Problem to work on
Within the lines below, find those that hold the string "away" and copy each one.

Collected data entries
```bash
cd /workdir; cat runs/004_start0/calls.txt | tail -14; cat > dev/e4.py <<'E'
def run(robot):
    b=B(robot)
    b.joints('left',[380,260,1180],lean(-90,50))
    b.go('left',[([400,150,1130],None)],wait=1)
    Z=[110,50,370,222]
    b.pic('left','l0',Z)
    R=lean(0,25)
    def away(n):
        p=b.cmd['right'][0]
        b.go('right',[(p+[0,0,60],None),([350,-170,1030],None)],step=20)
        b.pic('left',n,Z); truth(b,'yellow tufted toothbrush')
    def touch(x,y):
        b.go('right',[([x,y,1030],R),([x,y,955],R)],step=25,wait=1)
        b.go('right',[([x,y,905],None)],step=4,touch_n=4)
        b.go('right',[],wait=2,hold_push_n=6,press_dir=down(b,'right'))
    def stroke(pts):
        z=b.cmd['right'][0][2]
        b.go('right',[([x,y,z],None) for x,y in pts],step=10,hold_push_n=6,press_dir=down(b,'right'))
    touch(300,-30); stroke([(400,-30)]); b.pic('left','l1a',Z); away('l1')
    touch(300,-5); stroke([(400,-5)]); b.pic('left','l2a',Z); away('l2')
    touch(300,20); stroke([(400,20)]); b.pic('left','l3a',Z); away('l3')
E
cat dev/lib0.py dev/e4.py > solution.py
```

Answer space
    def away(n):
    touch(300,-30); stroke([(400,-30)]); b.pic('left','l1a',Z); away('l1')
    touch(300,-5); stroke([(400,-5)]); b.pic('left','l2a',Z); away('l2')
    touch(300,20); stroke([(400,20)]); b.pic('left','l3a',Z); away('l3')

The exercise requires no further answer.